MARIETTA - Marietta College is investigating a weekend incident in which some students reportedly wore T-shirts with a racial slur written on them on and around campus.
Three male students reportedly were wearing white T-shirts upon which was written the slur "n---" with one letter marked out above an outline that was reportedly supposed to represent the country of Niger. A photo being circulated by students on Facebook clearly shows one individual wearing the shirt and at least one person next to him who appears to be wearing a similar shirt.
The students who reportedly wore the shirts did not respond to requests for comment Wednesday.
Lindsey Bartlett, 22, of Marietta, was working in the Smashburger restaurant in Andrews Hall when two students came in wearing the shirts.
"I was pretty upset about it," said Bartlett, who is not a student at the college. "It didn't make me feel safe. It made me feel kind of uncomfortable in my workplace."

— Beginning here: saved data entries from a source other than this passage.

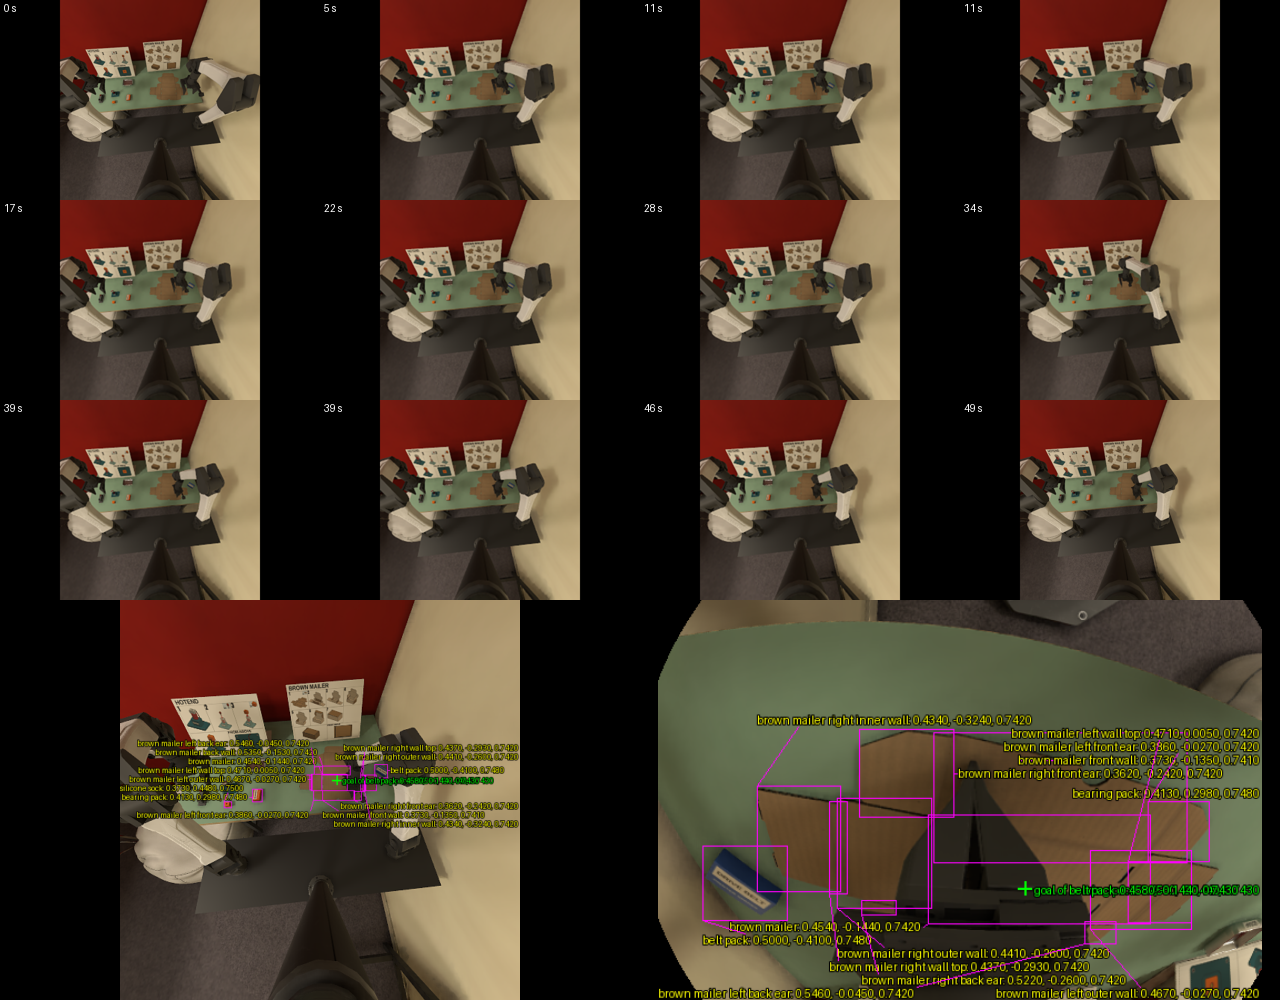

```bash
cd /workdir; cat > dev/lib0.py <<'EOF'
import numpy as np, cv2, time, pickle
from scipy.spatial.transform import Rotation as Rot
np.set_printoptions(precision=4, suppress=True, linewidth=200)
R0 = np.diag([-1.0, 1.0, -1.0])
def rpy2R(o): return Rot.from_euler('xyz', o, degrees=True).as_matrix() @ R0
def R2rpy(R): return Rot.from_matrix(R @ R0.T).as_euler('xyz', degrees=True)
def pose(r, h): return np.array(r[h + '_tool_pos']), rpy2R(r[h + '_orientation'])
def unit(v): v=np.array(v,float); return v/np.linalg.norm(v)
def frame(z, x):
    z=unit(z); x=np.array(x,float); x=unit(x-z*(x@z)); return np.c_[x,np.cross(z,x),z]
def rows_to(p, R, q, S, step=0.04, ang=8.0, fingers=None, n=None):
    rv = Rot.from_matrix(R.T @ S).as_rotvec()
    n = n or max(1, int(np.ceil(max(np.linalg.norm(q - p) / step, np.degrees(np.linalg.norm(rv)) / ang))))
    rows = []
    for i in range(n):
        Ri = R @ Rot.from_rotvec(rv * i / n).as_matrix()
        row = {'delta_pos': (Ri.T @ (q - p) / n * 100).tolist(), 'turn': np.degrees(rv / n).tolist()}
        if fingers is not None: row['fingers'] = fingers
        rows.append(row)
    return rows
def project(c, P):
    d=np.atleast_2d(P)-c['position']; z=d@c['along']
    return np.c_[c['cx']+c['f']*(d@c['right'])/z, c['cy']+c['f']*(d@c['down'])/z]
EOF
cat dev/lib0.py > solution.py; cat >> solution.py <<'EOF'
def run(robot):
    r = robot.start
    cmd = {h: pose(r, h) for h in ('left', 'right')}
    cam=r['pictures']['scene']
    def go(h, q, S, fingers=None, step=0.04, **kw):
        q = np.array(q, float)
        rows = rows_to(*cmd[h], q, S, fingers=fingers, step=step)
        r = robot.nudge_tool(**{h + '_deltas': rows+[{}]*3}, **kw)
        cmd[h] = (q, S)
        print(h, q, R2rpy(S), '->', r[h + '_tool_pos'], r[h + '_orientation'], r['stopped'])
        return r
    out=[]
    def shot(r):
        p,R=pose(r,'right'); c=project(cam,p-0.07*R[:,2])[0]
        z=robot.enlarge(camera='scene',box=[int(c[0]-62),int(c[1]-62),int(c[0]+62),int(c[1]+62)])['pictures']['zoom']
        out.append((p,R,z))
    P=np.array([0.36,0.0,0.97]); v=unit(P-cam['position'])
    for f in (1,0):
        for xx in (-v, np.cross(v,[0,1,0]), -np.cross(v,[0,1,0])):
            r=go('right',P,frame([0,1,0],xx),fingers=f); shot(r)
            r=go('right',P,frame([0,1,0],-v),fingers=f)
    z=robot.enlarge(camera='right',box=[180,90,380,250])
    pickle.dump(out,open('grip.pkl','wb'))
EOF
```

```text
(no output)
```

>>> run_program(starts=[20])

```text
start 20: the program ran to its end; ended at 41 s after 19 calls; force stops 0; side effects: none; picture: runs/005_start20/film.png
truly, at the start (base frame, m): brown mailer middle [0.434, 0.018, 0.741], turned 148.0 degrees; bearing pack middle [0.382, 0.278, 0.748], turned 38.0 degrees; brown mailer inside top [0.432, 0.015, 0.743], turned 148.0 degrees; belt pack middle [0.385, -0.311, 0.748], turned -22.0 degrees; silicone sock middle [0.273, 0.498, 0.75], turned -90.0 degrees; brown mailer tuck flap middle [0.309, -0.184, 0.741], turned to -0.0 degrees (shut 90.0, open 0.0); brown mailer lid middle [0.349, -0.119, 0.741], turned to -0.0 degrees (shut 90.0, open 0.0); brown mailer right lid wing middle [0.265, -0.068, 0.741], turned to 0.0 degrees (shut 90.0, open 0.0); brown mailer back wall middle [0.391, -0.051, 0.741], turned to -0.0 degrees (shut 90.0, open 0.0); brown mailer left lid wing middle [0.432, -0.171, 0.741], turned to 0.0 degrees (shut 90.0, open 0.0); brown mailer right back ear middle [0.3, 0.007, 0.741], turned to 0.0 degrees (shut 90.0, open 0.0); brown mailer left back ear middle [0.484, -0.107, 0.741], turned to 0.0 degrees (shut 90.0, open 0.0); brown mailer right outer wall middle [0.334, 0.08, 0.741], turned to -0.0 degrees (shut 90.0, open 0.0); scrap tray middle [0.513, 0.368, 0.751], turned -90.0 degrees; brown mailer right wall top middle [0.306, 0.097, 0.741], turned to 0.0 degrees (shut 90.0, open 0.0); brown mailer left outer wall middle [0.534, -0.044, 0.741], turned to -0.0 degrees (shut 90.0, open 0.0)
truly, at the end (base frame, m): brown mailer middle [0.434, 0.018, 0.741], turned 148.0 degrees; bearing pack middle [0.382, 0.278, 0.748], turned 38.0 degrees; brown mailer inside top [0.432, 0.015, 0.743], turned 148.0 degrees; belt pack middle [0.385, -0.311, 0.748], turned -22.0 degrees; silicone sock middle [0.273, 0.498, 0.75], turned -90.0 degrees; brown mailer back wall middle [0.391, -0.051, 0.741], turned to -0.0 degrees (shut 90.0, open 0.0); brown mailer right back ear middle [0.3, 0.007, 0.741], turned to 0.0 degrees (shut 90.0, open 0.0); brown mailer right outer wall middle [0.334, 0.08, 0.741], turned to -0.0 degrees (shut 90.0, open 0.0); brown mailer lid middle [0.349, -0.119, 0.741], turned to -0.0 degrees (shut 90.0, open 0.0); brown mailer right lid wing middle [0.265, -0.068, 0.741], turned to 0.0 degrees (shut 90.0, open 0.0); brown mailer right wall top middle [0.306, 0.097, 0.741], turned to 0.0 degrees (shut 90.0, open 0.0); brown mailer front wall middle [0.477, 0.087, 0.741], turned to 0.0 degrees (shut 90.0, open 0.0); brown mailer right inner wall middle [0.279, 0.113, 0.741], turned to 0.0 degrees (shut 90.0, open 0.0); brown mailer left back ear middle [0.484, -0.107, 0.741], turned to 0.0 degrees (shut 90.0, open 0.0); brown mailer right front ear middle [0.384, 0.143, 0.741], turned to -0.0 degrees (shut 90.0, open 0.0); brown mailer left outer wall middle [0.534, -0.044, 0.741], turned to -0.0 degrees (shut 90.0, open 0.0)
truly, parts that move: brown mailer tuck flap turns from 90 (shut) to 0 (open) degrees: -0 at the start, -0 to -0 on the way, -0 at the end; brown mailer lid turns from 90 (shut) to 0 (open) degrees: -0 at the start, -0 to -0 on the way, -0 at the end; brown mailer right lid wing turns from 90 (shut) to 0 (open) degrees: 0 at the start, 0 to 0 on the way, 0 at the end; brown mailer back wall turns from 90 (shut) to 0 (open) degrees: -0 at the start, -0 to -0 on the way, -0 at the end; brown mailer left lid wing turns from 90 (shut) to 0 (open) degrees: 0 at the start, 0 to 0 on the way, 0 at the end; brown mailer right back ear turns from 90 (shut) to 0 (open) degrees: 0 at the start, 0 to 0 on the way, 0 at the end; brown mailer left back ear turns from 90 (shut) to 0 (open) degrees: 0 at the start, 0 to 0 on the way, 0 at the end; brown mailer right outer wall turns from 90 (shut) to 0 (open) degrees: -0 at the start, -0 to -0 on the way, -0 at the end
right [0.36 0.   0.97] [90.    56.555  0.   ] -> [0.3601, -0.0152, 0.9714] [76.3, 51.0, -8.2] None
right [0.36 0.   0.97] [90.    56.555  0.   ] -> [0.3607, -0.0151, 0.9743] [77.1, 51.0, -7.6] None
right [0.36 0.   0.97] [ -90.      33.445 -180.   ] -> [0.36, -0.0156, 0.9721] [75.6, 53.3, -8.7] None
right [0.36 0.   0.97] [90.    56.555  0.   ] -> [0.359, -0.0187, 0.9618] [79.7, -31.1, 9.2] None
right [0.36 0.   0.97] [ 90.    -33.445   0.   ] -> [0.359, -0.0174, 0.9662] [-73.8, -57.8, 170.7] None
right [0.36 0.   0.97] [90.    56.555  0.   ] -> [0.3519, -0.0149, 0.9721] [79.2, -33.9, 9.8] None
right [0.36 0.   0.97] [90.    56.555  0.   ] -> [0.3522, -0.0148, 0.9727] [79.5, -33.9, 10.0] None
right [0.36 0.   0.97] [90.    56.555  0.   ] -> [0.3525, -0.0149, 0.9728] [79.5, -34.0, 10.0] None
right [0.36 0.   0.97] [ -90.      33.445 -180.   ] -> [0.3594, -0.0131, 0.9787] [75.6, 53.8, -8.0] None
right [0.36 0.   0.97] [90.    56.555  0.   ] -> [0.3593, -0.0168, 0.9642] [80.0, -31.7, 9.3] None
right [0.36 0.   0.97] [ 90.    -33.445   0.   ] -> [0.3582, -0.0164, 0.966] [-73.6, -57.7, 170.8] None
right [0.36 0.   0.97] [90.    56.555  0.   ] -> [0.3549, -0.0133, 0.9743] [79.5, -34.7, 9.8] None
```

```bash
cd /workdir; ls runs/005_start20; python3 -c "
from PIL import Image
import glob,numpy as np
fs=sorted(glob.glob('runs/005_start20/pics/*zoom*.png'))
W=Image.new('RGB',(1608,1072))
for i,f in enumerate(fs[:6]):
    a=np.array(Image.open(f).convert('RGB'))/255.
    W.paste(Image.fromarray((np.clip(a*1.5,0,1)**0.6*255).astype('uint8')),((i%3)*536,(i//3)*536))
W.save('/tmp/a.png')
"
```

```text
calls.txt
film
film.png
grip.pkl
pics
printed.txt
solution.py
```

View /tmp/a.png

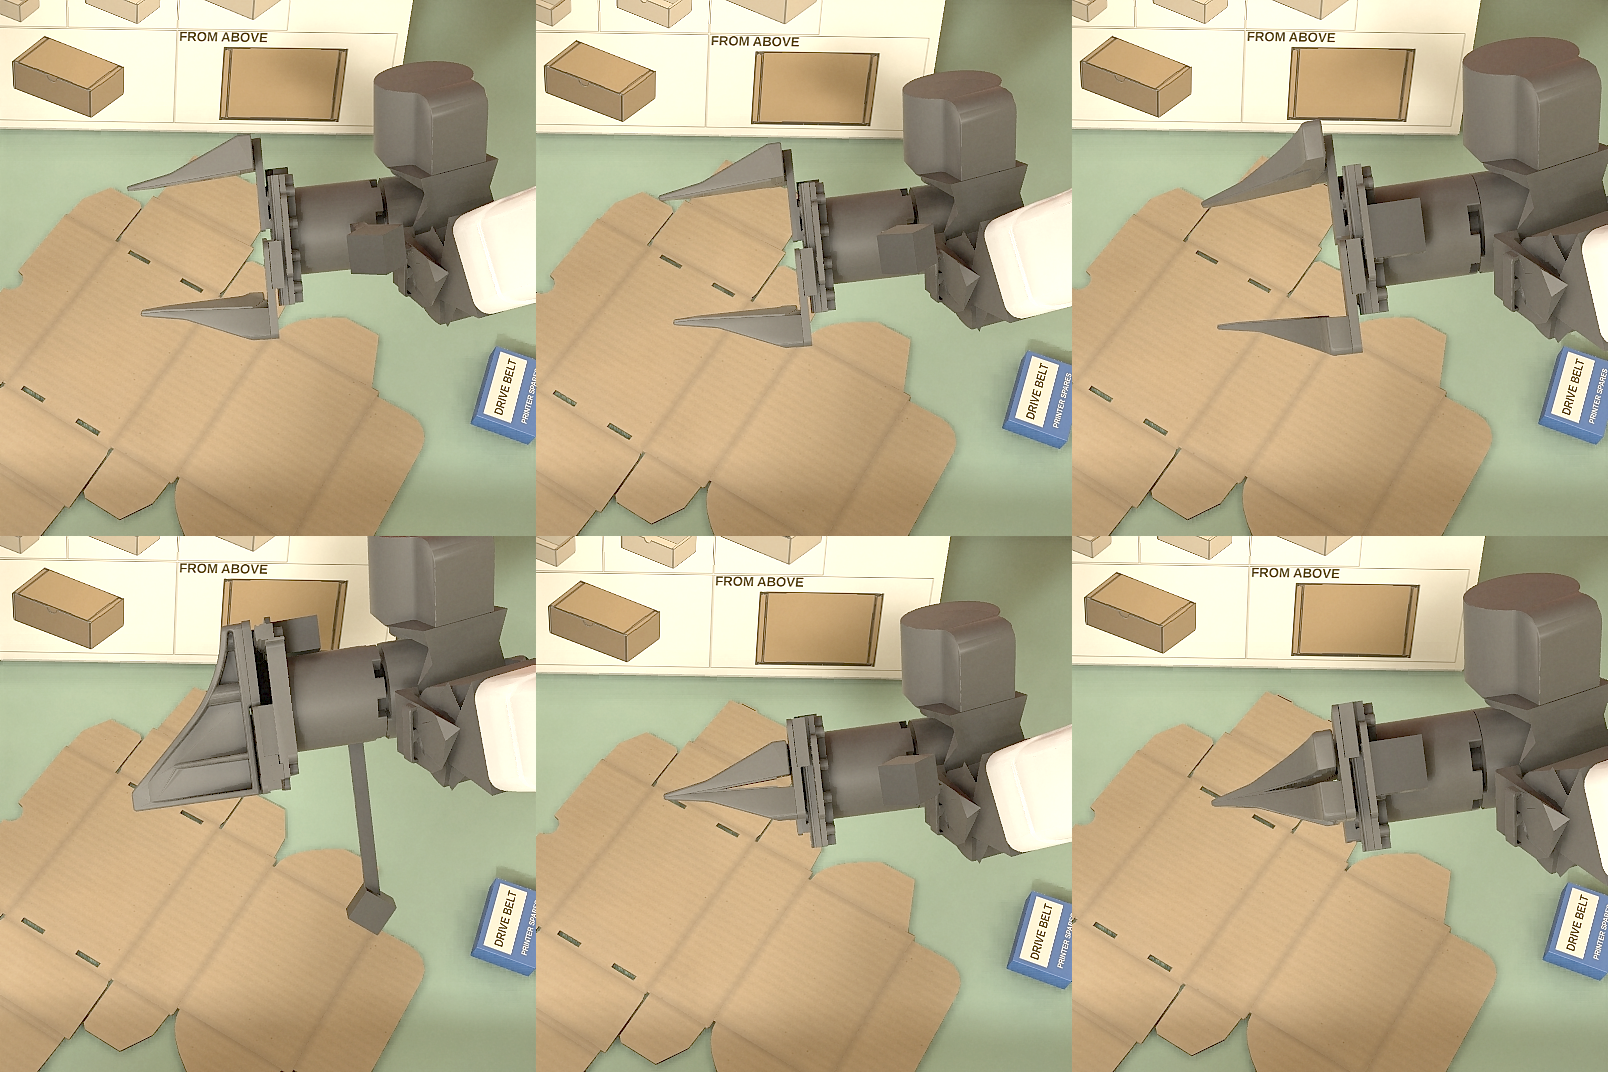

Bartlett said she is of Hispanic descent and thought about how she would have felt if the slur had been directed at someone of her ethnicity.
"There's tons of black students on campus every day, and that's not fair to them," she said.
In a letter posted on the school's website Tuesday evening, college President Jean Scott acknowledges "a weekend incident involving the use of racial epithets" and says the administration has launched an inquiry.
The school "will use the results of that investigation to determine the appropriateness of bringing charges for violation of the Student Code of Conduct against the students involved," she says.
Tom Perry, director of college relations, said he could not comment on a pending investigation and he would be the only person speaking on the issue for the college. He said in general that an investigation could be conducted by multiple officials on campus, including campus police, depending on the nature of the issue.
The incident was the first, but not the only, topic of conversation at Wednesday's Student Speak Out event, in which 11 administrators took questions from students in the college's McDonough Center.
LaTisha Taylor, president of the Charles Sumner Harrison Organization, a campus group that promotes diversity, started off the comments by saying she and others were appalled by what had happened.
"A group of students chose to disregard the feelings and humanity of their fellow students," she said.
Taylor asked students to respond in mature, civil ways and not to stoop to the negative level demonstrated by those wearing the shirts.
Sophomore Christian Sanders, of Cleveland, asked students not to jump to conclusions before knowing all the facts. He also said he was more troubled by people who saw what was happening and how it was making some people feel but didn't speak up.
"I felt like that was the biggest injustice of anything this weekend," he said.
Sanders did not say who was involved in the incident but said he understood the shirts were intended as a joke, although one he found to be in very poor taste.
"You may never know how what you think is funny is damaging (someone else) on the inside," he said.
In her online message, Scott said the college would "expand our dialogue about what it means to be a diverse community and develop initiatives during the remaining weeks of this semester to guide our actions as we move forward."
Asked at the Speak Out when such a dialogue would take place, Scott said plans were in the works and it would happen soon. She added there may be small group meetings before and after the larger session.
And the upcoming activity would not be a one-time occurrence, said Scott, who noted the college had already been developing a diversity and inclusion policy.
"This event does not define Marietta College," she said. "What we do from here does define us."
Some students expressed frustration with the administration, saying they didn't feel enough was being done. Others, including Sanders, said they believed the administration was handling things swiftly and appropriately.
The college's code of conduct includes provisions against harassment based on race, color, religion, national origin, sex or sexual orientation, age or disability.
Under the residence hall section, there are prohibitions against "derogatory racial slurs," noting such a violation could result in dismissal from a residence hall.
"The college will not allow the posting of items that are deemed to be racist, sexist, indecent, scandalous, illegal, inciting, or in any way oppressive in nature. These items may be removed and disciplinary action may be taken," the handbook says.